The Muve Gruve device sounds very similar to another device that I posted about a few months ago, check out the human audit trail related reading below. This one get on the intrusive technology list for one big reason, right from the company web page, it is targeted at risk management to help promote use through employers for employees to lose weight through lower premiums.  I would personally prefer to see an item as such marketed to the individual to encourage use and the ability to lose weight and not a big brother type of device with strings attached to have an employer breathing down your back and blame you for the higher insurance group rates paid if you did not meet your goals, think about it.  No that is not the way it is supposed to be, but how many things are the way they are supposed to be, in reality with all transparency and honestly if we all think about it, that is probably pretty close as to the scenario it will create.  Next thing, you will find yourself fired and the employer will justify as you were the cause of their higher premium rates.  image Not to mention, this devices buzzes and bugs you when you are inactive too. 

Or, there’s on other possibility of being given a Health Coach, who will encourage and show you how to lose weight, although some of the programs have been questioned of late as they may conflict with what your primary care doctor may be recommending, the Coach is there for the money, the doctor is there for your health. 

Read what these poor kids in the UK are having to deal with, heart monitors to help them deal with their anger, no time to be a kid with a human role model, get your learning from the device and learn to behave yourself?  Schoolchildren given heart-rate monitors to curb anti-social behavior.  BD

Intrusive Technology?

Dr. Jim Levine of the Mayo clinic discovered that if people are active throughout the day by being reminded to move or stop being inactive they could keep their metabolism from shutting down and therefore be able to lose unwanted weight. Through his research he strove to better understand the benefits of non-exercise activity thermogenesis (NEAT) and came up with the concept for a wearable device.

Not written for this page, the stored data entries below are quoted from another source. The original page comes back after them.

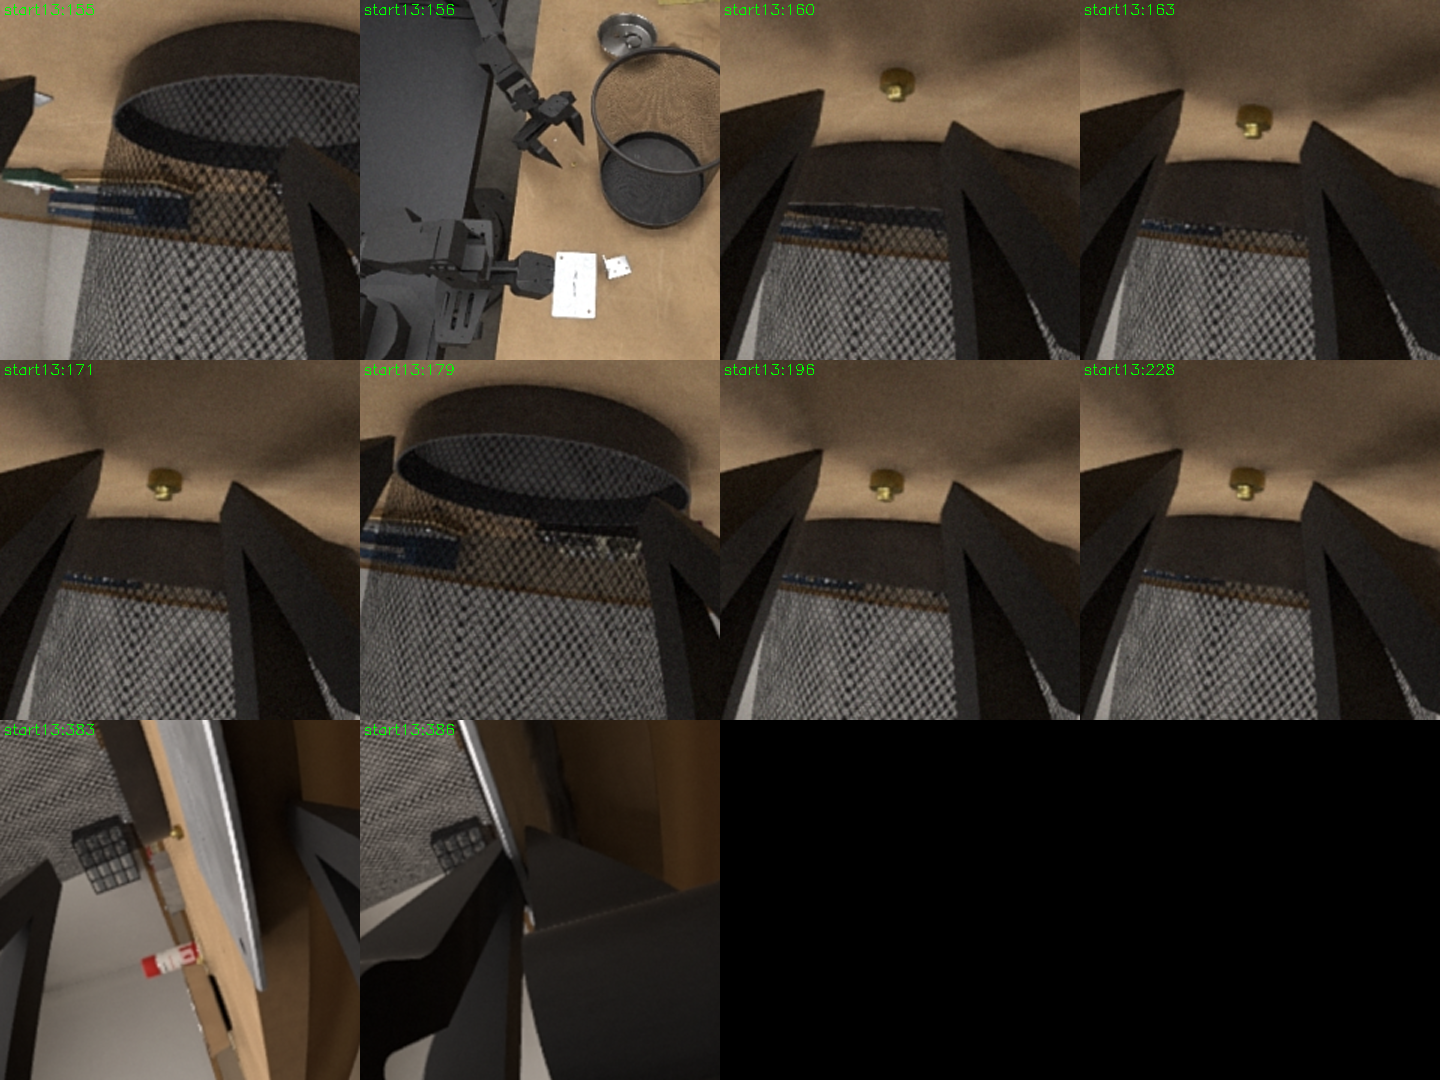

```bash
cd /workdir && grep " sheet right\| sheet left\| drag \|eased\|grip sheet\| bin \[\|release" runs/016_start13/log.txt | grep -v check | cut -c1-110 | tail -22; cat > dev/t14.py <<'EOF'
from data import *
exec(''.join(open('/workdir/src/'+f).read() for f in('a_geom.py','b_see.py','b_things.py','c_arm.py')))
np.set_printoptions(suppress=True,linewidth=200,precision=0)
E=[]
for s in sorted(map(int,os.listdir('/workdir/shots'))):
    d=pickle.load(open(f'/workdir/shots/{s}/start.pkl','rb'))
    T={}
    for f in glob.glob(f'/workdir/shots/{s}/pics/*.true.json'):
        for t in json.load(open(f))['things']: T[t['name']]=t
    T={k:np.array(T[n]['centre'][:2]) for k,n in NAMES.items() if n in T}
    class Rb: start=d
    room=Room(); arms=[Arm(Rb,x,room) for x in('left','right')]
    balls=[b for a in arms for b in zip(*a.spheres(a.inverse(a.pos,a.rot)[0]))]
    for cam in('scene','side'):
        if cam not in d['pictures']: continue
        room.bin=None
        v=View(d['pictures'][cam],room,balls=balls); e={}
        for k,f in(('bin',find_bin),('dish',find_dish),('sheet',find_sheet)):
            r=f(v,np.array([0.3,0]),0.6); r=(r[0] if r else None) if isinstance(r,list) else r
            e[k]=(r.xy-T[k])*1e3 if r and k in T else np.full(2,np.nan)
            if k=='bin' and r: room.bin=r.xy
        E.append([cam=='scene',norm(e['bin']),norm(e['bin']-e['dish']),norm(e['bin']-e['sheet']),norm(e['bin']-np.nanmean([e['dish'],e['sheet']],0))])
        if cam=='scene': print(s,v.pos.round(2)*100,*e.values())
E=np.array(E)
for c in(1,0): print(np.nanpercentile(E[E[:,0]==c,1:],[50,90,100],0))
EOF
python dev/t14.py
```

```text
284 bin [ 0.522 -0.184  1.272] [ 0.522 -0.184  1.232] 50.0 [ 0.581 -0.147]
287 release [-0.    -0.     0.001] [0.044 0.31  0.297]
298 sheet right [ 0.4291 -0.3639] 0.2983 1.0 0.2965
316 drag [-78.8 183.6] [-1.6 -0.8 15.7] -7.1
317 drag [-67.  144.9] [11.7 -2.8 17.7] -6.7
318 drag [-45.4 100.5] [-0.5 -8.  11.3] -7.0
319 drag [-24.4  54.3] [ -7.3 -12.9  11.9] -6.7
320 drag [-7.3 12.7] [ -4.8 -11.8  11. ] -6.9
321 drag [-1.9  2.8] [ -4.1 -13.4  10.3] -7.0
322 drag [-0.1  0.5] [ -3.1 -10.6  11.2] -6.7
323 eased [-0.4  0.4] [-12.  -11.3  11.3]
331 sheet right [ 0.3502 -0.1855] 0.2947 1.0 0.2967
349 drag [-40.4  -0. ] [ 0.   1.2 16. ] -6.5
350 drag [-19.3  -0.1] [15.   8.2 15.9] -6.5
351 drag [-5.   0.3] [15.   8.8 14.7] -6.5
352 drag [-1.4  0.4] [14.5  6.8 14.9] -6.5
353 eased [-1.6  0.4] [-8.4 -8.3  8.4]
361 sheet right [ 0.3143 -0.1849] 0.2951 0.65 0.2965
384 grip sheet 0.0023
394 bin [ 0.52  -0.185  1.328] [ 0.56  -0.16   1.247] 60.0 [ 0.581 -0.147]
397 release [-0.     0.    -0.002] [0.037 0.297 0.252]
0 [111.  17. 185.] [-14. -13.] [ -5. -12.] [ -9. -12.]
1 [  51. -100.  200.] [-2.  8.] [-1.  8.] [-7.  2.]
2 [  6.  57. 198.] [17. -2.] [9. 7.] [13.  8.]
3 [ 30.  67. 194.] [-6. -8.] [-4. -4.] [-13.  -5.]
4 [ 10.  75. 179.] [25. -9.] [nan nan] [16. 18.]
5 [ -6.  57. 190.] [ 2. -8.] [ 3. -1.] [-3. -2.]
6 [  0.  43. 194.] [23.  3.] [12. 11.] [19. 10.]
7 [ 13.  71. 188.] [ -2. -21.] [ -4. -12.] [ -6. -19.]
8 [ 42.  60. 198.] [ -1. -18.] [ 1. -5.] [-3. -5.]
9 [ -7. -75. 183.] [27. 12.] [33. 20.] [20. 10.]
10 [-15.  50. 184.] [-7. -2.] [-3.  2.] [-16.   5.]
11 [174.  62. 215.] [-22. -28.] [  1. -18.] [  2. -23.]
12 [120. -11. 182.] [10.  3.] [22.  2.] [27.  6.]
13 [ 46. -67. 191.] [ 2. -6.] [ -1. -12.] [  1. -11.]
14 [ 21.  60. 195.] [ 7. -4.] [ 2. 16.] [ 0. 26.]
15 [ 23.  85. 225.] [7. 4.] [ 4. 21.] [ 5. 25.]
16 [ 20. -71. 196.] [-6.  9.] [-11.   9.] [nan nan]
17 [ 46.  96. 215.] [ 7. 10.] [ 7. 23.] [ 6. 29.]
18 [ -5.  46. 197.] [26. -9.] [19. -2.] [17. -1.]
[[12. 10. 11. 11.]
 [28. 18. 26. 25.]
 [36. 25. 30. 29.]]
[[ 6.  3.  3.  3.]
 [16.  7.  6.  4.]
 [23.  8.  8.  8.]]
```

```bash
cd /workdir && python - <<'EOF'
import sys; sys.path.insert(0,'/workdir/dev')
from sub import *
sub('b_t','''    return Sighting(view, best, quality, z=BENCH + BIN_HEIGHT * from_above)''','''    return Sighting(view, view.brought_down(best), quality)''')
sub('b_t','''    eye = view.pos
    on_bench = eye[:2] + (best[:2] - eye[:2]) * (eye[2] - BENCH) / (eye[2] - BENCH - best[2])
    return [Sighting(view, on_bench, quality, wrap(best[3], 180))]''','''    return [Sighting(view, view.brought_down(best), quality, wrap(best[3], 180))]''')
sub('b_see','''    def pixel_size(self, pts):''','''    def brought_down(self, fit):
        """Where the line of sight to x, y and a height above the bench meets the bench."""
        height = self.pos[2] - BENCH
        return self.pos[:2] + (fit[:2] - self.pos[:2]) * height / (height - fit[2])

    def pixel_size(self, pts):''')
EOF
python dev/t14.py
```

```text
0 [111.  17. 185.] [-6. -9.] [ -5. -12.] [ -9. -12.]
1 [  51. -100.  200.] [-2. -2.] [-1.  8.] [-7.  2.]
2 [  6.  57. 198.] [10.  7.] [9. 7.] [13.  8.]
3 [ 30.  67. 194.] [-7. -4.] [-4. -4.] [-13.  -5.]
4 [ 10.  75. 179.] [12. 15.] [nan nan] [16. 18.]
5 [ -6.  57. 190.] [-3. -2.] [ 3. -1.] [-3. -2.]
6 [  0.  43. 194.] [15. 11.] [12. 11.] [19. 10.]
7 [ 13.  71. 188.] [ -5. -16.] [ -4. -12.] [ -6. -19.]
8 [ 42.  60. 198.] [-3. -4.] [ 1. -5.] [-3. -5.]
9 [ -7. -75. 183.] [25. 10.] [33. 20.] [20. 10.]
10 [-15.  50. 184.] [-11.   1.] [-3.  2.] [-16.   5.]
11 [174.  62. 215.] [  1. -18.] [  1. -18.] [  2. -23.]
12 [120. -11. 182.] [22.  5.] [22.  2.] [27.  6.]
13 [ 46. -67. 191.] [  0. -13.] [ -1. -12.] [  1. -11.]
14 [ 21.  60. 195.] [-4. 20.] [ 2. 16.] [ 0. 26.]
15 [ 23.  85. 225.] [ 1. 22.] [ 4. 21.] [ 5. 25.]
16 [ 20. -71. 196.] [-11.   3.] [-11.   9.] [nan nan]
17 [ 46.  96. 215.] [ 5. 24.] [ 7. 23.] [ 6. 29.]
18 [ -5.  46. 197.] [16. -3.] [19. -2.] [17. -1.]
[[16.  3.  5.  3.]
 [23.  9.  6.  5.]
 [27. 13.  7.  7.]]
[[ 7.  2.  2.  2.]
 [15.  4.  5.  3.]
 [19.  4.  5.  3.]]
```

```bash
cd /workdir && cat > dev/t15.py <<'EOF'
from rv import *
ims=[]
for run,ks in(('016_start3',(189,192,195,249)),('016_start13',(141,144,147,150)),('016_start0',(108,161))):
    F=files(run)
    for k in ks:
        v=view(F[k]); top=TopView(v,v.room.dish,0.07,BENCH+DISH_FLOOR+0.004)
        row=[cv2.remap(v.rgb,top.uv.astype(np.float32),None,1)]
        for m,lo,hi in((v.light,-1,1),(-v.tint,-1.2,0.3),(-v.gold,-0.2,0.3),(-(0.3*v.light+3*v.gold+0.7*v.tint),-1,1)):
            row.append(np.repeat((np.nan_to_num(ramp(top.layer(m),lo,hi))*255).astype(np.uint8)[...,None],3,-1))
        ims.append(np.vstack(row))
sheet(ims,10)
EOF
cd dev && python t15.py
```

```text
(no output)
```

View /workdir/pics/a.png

He determined the key was a system that could calculate an individual's metabolic pattern and measure calorie burn throughout a day's activity and then relay targeted caloric intake to the user. He needed a device that not only monitored and measured an individual's every movement in a 24-hour period but also prompt the individual to get up and initiate activity before their metabolism slows. The Pelegrin Partners licensed Dr. Levine's technology and founded the company to take this important weight management opportunity into commercial practice.

The clip on the Gruve was designed to integrate into the shape of the device and function on virtually any type of clothing or belt to be unobtrusive to the user. The Gruve uses vibration to notify the user it is time to get moving.

A targeted customer base is corporations looking to explore the possibility of reducing the cost of insurance premiums by improving peoples health through prevention rather that treatment and those who need that extra reminder to get up and at it to stay fit.

Worrell | Muve Gruve

Hat Tip:  Medgadget

Related Reading:

The Human Audit Trail to automatically track your fitness and sleep and a few other things…

The Wellness Programs: Payouts to Those Who Work Out - Insurers give discounts on premiums

High-tech gadgets hit doctor-patient relationships and more..

Intel Home Health Monitor PHS 5000 is here

2009: The Year We all Reboot and find some better filters to enhance life..

Allstate testing “brain fitness” software on older drivers
When Pay for Performance and $4.00 Generic Prescriptions Hit the Wall
Discrimination and Health Insurance: Big Brother in the Workplace and Beyond


  1. (I realize I'm reviving a year-old post, but...)

    The Gruve gadget was recently featured in the Amazon Gold Box. I have to admit that I did not consider the pitch to corporate Big Brother--that's pretty creepy. In any case, I'm not sure there's much to worry about.

    Since 9/3/10, the date of the Gold Box deal, there has been a stream of mostly negative Amazon reviews. It seems the install software is touchy, and the Gruve website is definitely in the running for Websites That Suck (go visit and see if you can figure out how to read the FAQs, for instance).

    Robert Gauthier, Muve's VP of Business Development, is trying to put out the fire with gasoline--commenting on each negative review that the reviewer is either lying or too lazy/stupid/ornery to contact customer support. (Several reviewers have noted that the phone number is difficult to find and staffed only with a voicemail message.)

    With friends like that, Gruve doesn't need enemies. Good product (in theory), bad execution.